To solve this, I built a step to have a build-time metadata index, it's created when baking the docker image. Running make build-index scans all the posts and extracts the front-matter metadata into a single posts.index.json file.
This index powers the pagination and search, allowing MDBlog to effortlessly handle 300+ posts without Lambda timeouts.

I didn't want to do a pre-render of the assets (as .md -> .html), I want the content to live pristine and in plain text (.md) as much as possible. Git is my content management, and this approach is good enough for me.

I also have an intelligent fallback post routing mechanism that resolves posts even if they are missing a category path in the URL. If the pre-built JSON index is somehow missing, the blog won't just break; it gracefully falls back to a live file system scan and logs a performance warning.

I can do more improvements, but I have to stop, why? because it's "good enough" for me and I'm actually happy with the end product.

Nothing to add for now, and nothing to remove, perfect.

🚀 My Pipeline

Write → Commit → Deploy

That's my pipeline, and I managed to achieve it with a fully automated Continuous Deployment (CD) pipeline using GitHub Actions.

Here is what happens the moment I finish writing a post:

  • I push my new .md file in the posts/ directory to the master branch (only I can do this, the branch is protected).

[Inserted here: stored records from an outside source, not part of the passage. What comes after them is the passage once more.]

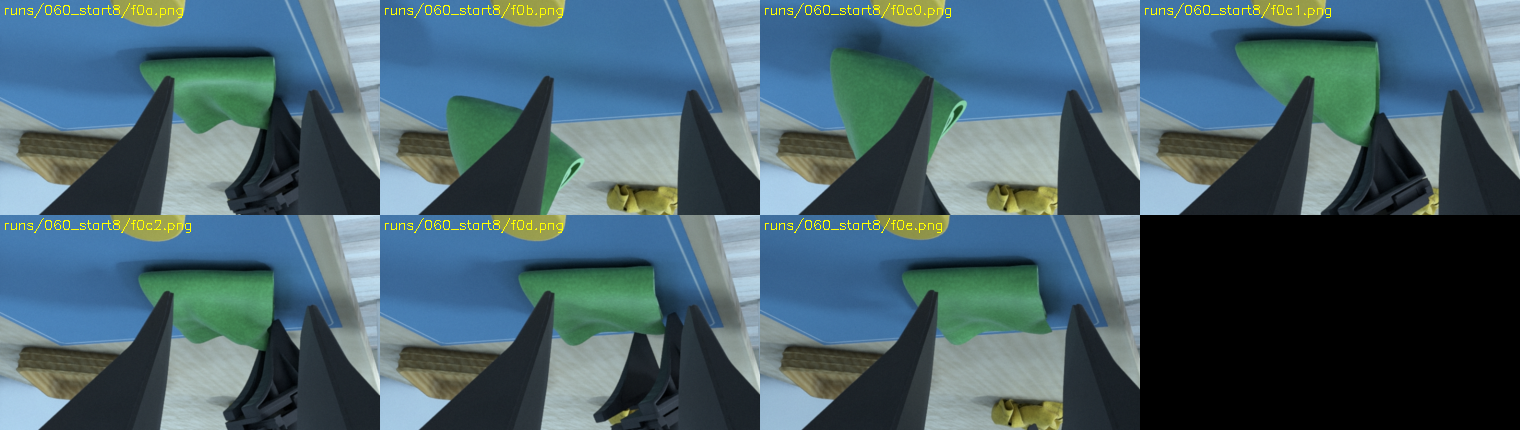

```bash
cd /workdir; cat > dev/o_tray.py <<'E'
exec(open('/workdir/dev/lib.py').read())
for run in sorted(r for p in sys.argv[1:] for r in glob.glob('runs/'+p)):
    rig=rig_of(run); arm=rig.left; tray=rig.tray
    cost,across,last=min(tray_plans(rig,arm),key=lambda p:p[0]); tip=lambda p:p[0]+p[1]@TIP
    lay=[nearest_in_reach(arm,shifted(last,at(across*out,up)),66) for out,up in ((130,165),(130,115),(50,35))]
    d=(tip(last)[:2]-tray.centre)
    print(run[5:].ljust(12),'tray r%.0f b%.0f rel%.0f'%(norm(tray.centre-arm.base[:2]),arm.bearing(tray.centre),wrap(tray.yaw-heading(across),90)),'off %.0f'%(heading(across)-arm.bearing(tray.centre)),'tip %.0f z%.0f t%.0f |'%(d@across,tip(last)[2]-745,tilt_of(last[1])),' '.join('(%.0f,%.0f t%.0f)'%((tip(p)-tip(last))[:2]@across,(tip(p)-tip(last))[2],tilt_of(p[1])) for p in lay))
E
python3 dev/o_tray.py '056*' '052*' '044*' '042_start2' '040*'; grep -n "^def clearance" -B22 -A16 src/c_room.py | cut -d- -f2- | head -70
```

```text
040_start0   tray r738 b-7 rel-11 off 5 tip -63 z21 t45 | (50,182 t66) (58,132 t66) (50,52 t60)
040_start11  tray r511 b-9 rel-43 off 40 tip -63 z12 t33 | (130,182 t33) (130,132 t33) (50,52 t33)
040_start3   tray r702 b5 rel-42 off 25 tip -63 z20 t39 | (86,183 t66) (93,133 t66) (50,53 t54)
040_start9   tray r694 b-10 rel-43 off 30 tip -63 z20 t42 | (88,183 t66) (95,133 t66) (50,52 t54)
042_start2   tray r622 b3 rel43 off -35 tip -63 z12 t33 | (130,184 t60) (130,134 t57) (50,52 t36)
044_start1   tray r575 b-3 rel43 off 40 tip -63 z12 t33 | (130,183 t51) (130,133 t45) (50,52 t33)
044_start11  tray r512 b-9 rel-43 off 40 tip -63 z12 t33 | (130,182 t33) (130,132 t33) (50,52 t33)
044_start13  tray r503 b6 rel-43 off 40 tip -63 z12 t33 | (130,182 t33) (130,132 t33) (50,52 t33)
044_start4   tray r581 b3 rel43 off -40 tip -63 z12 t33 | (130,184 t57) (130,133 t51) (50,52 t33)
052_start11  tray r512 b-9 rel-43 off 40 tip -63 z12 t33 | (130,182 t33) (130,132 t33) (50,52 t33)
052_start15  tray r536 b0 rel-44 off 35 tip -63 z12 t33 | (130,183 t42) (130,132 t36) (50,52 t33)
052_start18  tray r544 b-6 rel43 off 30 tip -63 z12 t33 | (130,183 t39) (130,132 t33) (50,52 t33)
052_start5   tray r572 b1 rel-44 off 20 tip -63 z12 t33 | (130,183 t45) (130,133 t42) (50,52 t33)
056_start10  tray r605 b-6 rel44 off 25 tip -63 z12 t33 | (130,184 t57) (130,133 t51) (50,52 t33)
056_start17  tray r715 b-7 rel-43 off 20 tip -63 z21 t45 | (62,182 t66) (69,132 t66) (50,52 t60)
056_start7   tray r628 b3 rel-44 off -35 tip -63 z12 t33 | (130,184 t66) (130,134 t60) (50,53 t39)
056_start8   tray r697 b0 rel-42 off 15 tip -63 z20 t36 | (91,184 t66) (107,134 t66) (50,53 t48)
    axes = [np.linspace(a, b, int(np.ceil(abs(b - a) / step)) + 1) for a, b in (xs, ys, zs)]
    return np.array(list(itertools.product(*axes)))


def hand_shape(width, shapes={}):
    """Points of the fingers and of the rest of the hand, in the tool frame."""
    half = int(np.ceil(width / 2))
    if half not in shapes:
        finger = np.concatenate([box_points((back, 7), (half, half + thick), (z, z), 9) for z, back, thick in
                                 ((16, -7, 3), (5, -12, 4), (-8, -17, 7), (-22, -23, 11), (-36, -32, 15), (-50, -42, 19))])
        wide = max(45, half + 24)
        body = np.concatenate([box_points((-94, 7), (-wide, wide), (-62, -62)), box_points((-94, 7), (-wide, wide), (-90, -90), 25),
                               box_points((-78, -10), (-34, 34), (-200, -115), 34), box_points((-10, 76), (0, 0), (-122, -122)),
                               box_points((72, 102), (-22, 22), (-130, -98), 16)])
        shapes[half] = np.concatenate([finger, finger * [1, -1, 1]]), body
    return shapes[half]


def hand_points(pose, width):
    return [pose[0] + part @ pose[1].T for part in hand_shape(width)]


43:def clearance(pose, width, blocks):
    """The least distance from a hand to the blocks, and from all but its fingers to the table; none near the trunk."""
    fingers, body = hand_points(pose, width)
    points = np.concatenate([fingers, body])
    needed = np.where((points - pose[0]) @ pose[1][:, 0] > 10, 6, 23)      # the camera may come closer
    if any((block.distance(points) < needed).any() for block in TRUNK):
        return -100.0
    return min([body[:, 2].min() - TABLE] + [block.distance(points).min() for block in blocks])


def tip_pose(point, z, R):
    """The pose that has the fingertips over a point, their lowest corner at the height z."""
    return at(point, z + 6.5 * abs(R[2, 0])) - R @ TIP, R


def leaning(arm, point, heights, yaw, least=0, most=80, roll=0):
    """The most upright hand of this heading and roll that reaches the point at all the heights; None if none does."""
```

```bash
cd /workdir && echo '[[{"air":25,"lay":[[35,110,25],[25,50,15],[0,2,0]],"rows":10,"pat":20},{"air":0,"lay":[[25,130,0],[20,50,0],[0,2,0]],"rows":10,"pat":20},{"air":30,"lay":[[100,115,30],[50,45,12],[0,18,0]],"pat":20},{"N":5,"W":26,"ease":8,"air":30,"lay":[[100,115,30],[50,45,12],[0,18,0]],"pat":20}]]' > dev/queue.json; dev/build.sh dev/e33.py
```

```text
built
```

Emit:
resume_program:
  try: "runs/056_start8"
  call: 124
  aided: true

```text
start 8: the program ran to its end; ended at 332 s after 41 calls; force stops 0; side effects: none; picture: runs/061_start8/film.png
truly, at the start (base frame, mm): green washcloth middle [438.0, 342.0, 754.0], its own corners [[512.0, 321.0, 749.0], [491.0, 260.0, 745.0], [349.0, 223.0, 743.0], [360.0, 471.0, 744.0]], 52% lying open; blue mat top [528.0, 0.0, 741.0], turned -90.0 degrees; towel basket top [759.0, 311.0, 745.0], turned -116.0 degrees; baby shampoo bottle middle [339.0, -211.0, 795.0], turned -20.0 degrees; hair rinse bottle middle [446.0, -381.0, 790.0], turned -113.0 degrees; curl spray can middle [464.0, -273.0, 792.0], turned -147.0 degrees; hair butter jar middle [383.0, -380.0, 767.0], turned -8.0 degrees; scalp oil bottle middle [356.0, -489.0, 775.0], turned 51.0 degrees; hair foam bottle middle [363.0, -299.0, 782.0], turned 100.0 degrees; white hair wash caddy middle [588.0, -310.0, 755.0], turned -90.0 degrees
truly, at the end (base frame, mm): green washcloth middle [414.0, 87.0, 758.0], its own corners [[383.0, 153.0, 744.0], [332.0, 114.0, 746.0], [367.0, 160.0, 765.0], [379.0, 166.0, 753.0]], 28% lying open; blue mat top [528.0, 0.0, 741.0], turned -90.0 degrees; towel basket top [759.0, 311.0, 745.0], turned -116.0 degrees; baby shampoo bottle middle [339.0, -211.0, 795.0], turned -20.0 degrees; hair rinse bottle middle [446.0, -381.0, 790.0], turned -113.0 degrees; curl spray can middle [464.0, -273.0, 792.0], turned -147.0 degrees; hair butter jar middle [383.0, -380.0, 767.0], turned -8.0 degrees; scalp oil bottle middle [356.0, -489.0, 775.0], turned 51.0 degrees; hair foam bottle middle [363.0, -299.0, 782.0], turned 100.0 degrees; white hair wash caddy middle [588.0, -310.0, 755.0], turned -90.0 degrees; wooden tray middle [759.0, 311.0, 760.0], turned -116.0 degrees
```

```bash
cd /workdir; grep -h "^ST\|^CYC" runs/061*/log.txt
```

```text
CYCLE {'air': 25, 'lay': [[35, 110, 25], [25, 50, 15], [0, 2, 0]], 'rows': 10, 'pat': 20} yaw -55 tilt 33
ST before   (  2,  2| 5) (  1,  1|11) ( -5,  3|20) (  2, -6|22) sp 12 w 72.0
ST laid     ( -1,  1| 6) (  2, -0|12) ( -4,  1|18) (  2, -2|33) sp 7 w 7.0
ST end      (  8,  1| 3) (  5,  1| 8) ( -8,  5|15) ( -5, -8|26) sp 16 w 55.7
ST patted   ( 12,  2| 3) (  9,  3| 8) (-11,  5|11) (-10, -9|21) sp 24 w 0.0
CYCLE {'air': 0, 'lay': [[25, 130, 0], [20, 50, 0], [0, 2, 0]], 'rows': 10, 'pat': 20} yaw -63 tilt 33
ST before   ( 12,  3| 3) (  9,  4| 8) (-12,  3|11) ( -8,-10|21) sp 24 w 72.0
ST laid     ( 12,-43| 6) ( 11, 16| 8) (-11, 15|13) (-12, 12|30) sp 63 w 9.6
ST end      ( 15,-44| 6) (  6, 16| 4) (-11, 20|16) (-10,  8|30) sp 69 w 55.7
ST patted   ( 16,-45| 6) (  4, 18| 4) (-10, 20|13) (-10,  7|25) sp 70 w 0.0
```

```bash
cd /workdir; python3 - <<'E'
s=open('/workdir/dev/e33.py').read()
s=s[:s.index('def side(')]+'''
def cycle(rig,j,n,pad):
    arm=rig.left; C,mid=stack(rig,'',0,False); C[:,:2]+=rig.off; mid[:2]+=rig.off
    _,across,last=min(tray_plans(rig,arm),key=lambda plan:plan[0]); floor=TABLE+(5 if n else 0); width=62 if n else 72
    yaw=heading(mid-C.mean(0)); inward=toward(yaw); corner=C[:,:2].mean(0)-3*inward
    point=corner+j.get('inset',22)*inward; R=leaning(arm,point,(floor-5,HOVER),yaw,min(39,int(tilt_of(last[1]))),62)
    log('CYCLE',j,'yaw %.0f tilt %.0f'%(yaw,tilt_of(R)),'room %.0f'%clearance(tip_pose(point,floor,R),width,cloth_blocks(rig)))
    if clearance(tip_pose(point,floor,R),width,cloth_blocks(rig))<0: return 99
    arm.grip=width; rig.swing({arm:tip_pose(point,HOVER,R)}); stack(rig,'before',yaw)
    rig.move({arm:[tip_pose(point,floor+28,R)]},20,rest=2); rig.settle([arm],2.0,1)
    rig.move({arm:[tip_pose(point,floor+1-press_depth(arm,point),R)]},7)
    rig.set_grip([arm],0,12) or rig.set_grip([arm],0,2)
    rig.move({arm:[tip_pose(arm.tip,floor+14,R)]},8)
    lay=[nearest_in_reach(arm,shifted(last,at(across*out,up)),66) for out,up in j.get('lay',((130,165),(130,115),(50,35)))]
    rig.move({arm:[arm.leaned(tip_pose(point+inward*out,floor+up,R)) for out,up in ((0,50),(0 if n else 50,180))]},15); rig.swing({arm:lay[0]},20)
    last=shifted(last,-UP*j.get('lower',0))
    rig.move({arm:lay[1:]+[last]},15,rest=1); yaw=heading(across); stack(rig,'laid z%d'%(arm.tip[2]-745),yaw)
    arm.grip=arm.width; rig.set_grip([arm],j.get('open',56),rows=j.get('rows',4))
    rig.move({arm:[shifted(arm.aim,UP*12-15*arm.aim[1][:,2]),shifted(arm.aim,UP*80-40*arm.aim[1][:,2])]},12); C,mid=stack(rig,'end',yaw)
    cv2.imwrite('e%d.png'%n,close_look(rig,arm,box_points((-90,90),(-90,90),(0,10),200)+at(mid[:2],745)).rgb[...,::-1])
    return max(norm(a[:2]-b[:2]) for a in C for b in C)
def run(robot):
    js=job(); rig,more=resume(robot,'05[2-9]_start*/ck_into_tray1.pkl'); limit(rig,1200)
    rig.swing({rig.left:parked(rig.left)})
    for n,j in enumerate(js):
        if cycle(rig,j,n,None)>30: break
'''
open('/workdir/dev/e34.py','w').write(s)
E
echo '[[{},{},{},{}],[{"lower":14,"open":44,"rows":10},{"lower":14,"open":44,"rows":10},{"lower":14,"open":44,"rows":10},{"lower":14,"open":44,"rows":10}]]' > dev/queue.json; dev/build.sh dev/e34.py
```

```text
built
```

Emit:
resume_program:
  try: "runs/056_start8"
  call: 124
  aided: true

This instantly triggers a GitHub Actions workflow that executes a multi-stage Docker build.
  • The build stage generates the post index automatically so it is baked directly into the image.
  • The minimal (14 MB!), read-only Docker image is pushed to the GitHub Container Registry (GHCR).
  • A secondary workflow takes over, propagating the image to Amazon ECR and updating the AWS Lambda function.

It's easy, it's friction less, it's... perfect.

r/DanmeiNovels - Danmei that for you can be defined as "perfect"?

By knowing exactly what I wanted to build and leveraging AI tools like Copilot and Claude to get there faster, MDBlog is now a high-performance engine that lets me focus purely on writing.